The new estimate of the Hubble constant is 74 kilometers (46 miles) per second per megaparsec. This means that for every 3.3 million light-years farther away a galaxy is from us, it appears to be moving 74 kilometers (46 miles) per second faster, as a result of the expansion of the universe. The number indicates that the universe is expanding at a 9% faster rate than the prediction of 67 kilometers (41.6 miles) per second per megaparsec, which comes from Planck’s observations of the early universe, coupled with our present understanding of the universe.

So, what could explain this discrepancy?

One explanation for the mismatch involves an unexpected appearance of dark energy in the young universe, which is thought to now comprise 70% of the universe’s contents. Proposed by astronomers at Johns Hopkins, the theory is dubbed “early dark energy,” and suggests that the universe evolved like a three-act play.

Astronomers have already hypothesized that dark energy existed during the first seconds after the big bang and pushed matter throughout space, starting the initial expansion.
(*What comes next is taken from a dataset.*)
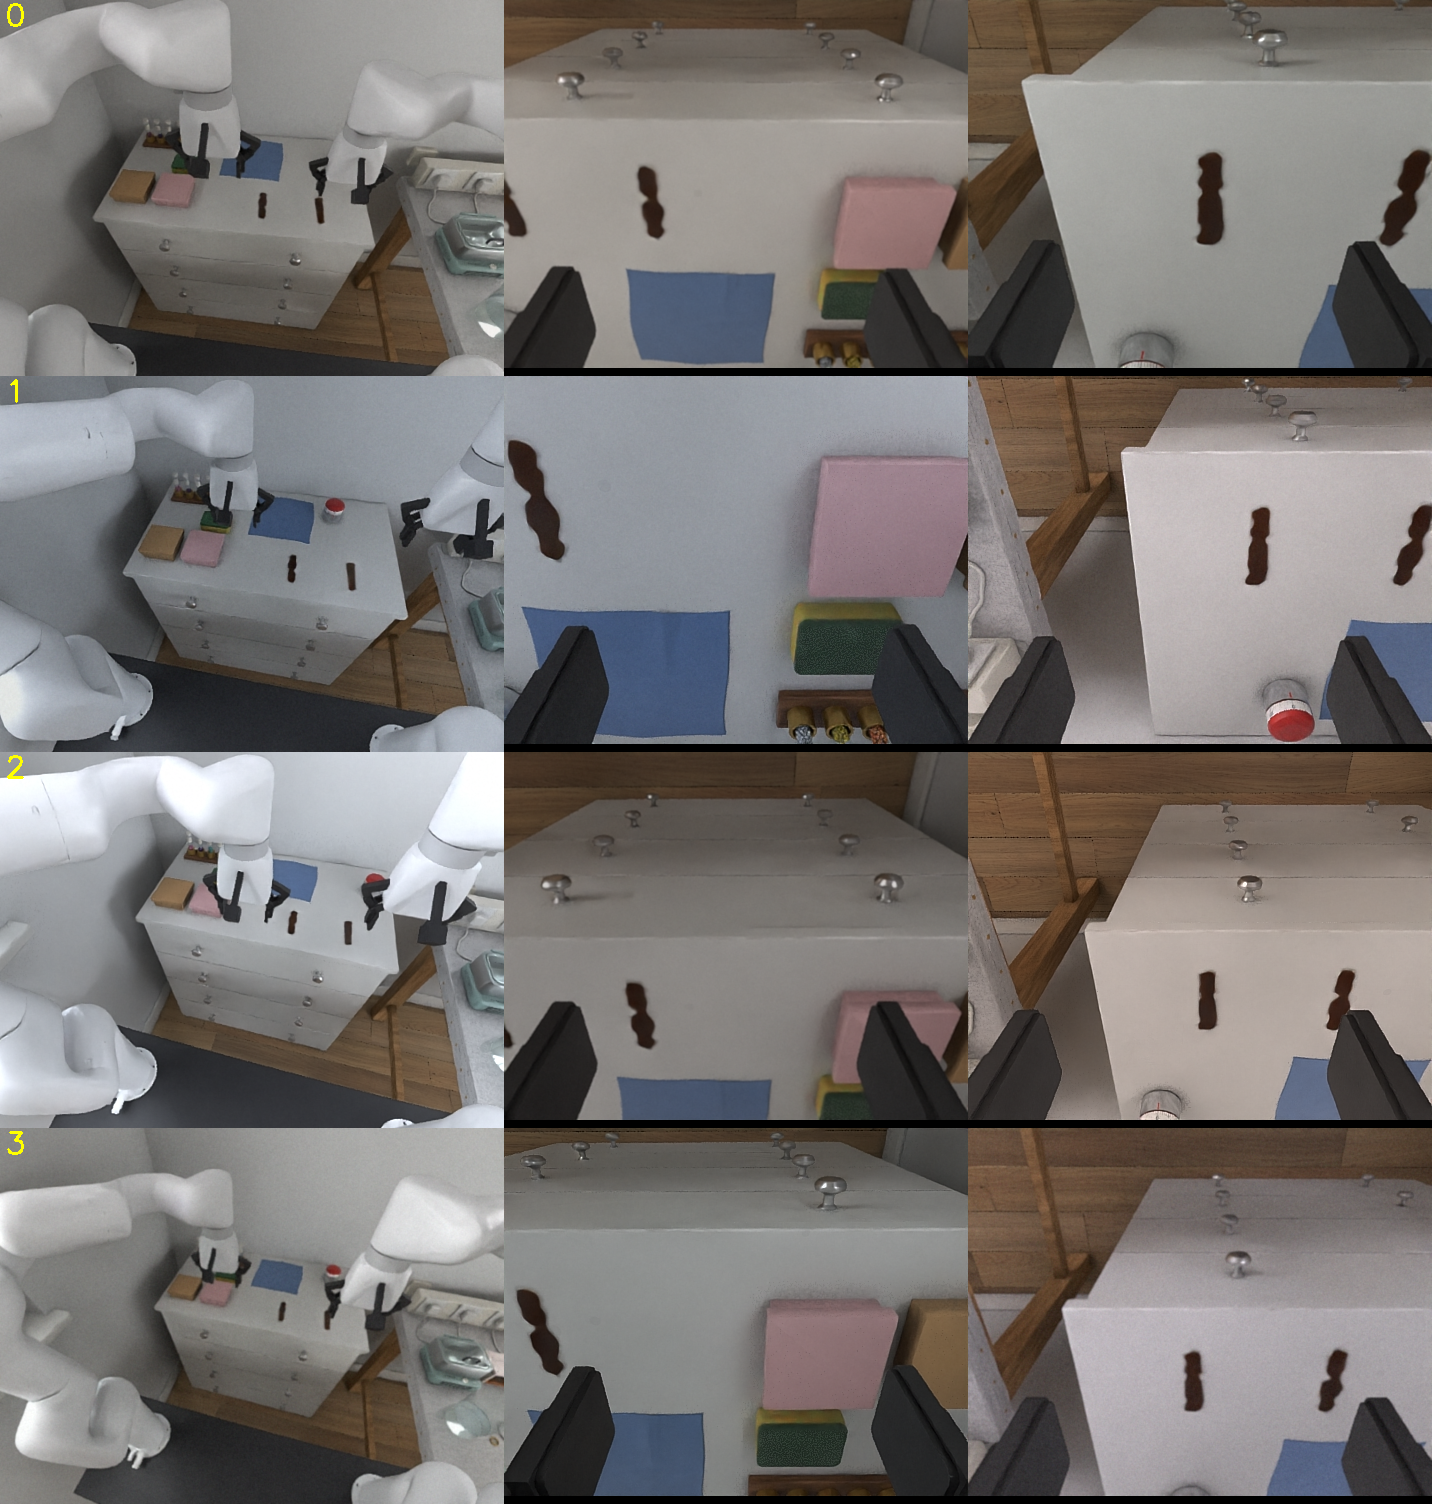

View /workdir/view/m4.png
Dark energy may also be the reason for the universe’s accelerated expansion today. The new theory suggests that there was a third dark-energy episode not long after the big bang, which expanded the universe faster than astronomers had predicted. The existence of this “early dark energy” could account for the tension between the two Hubble constant values, Riess said.

Another idea is that the universe contains a new subatomic particle that travels close to the speed of light. Such speedy particles are collectively called “dark radiation” and include previously known particles like neutrinos, which are created in nuclear reactions and radioactive decays.

Yet another attractive possibility is that dark matter (an invisible form of matter not made up of protons, neutrons, and electrons) interacts more strongly with normal matter or radiation than previously assumed.

But the true explanation is still a mystery.

Riess doesn’t have an answer to this vexing problem, but his team will continue to use Hubble to reduce the uncertainties in the Hubble constant. Their goal is to decrease the uncertainty to 1%, which should help astronomers identify the cause of the discrepancy.

The team’s results have been accepted for publication in The Astrophysical Journal.

The Hubble Space Telescope is a project of international cooperation between NASA and ESA (European Space Agency). NASA’s Goddard Space Flight Center in Greenbelt, Maryland, manages the telescope. The Space Telescope Science Institute (STScI) in Baltimore, Maryland, conducts Hubble science operations. STScI is operated for NASA by the Association of Universities for Research in Astronomy in Washington, D.C.